In this conclusion to “The Unwatched Life Is Not Worth Living: The Elevation of the Ordinary in Celebrity Culture,” Joshua Gamson neatly sums up an oft-stated reservation about our social media era: Now that the public broadcasting of daily life has become a routine and broadly accessible activity, rather than the preserve of a notable elite, will we all become corrupted by the scrutiny and exposure that go along with celebrity?
Playing to the Crowd
Social media has undoubtedly made the phenomenon of constant exposure a far more widespread experience. As Elaine Replogle observes in her analysis of criticism of a cancer blogger, “Fame, Social Media Use, and Ethics,” “[s]ocial media allow anyone to disclose life trivia for all to see, making it possible for people to be perceived as begging for attention, of transgressing traditional boundaries of public and private, of acting somehow ‘inappropriately.’” Citing Jodi Dean in “Twitter and the New Publicity,” Joseph Faina writes that “publicity has become the defining ideology for Internet users, leading to a constant preoccupation with visibility.” This preoccupation in turn creates new kinds of psychological issues, as Melissa Gronlund describes in “From Narcissism to the Dialogic: Identity in Art after the Internet“:
One puts things online so that other people can see them, and comment on if they wish—but one has no idea, of course, who will.…In most physical conversations, social convention or basic human empathy guarantee a response to most comments, regardless of their quality. On the internet, it’s just shots in the dark—a big, blind pantomime, where success is measured by a time-lag applause-o-meter. It is no surprise that anxiety has emerged as a leitmotif in writings on the internet.
It’s only in the past decade or so that this problem of playing to the crowd has become widespread: Before the advent of YouTube, reality television stars were the only “ordinary” people to appear on screen with any regularity, and before blogs and social networks, we only paid attention to the eating or beauty routines of movie stars or rock stars. While we can therefore blame social media for making the problem of celebrity into a mass phenomenon, anxieties about the hazards of public exposure long predate the internet. Look back at the history of celebrity, and all the hand-wringing over social media scrutiny sounds like an all-too-familiar tune.
The History of the Celebrity
It’s not a long history. As Charles Kurzman et al. note in their article “Celebrity Status,” “celebrity is a recent phenomenon.” While the idea of fame has a long tradition, “celebrity acquired new significance in the era of mass media. Abraham Lincoln became the most widely recognized U.S. president because his photograph was so widely disseminated.” The nineteenth century also saw the emergence of the first literary celebrities, like Charles Dickens, Henry Wadsworth Longfellow, and Alfred Lord Tennyson.

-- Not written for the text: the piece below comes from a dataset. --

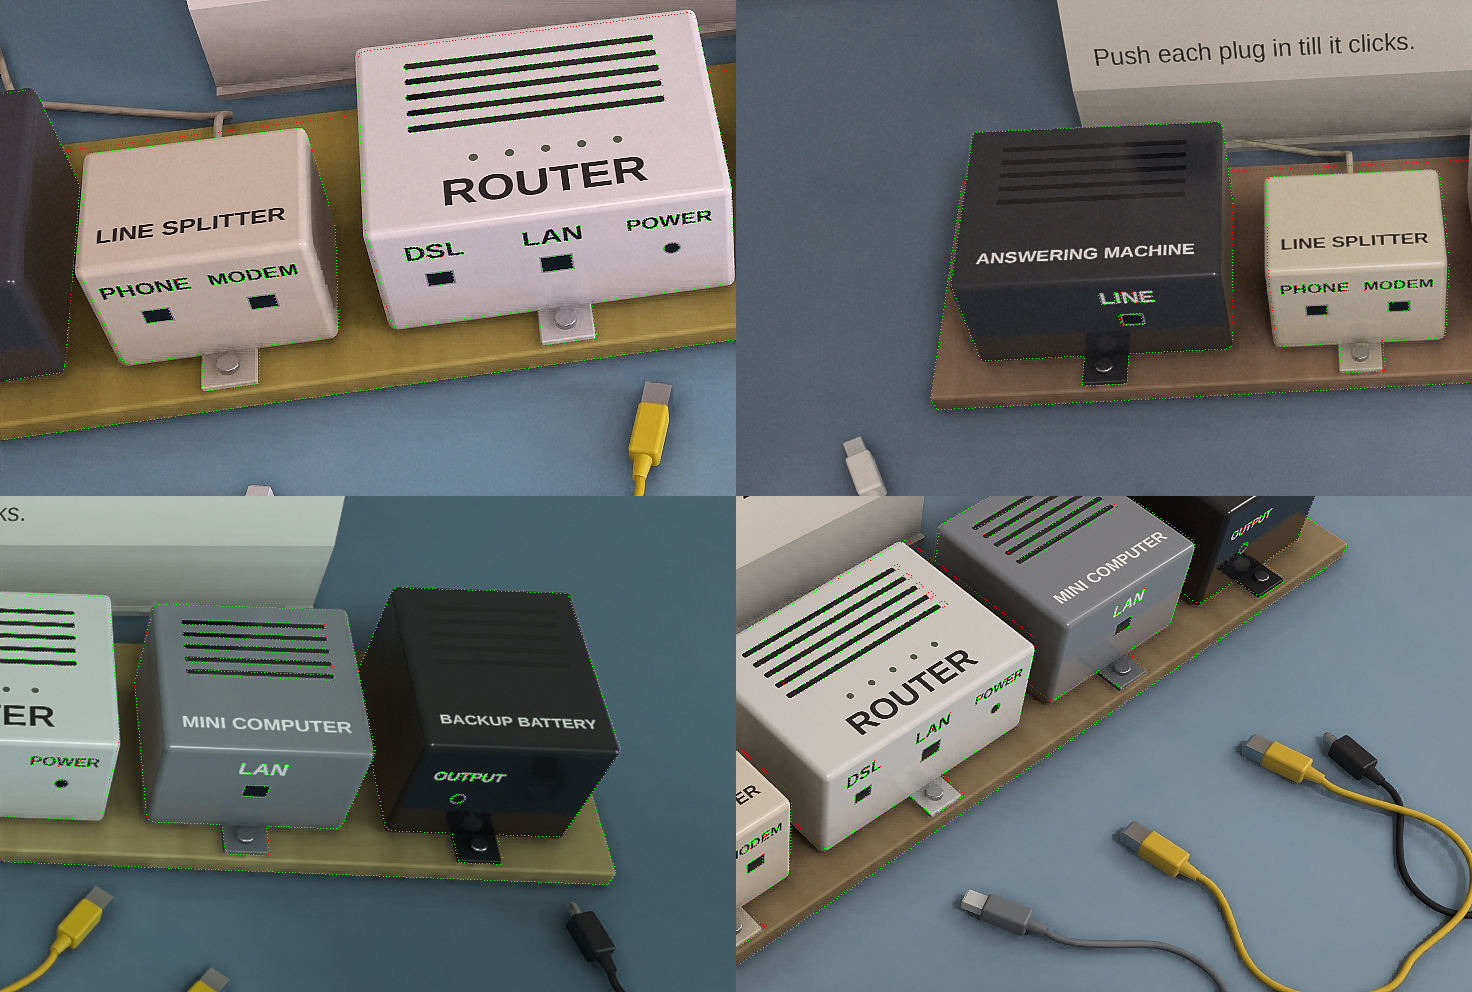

As in our current social media era, the emergence of celebrity culture was inseparable from the technological developments that made it possible. Queen Victoria became the first celebrity monarch, thanks to what John Plunkett describes as “the burgeoning print and graphic culture of the 1830s and 1840s.” In “Of Hype and Type,” Plunkett notes that “[t]he Queen’s role was not just to submit to her appropriation by newspapers, periodicals and artists: royalty now had to actively encourage the creation of themselves as media beings.”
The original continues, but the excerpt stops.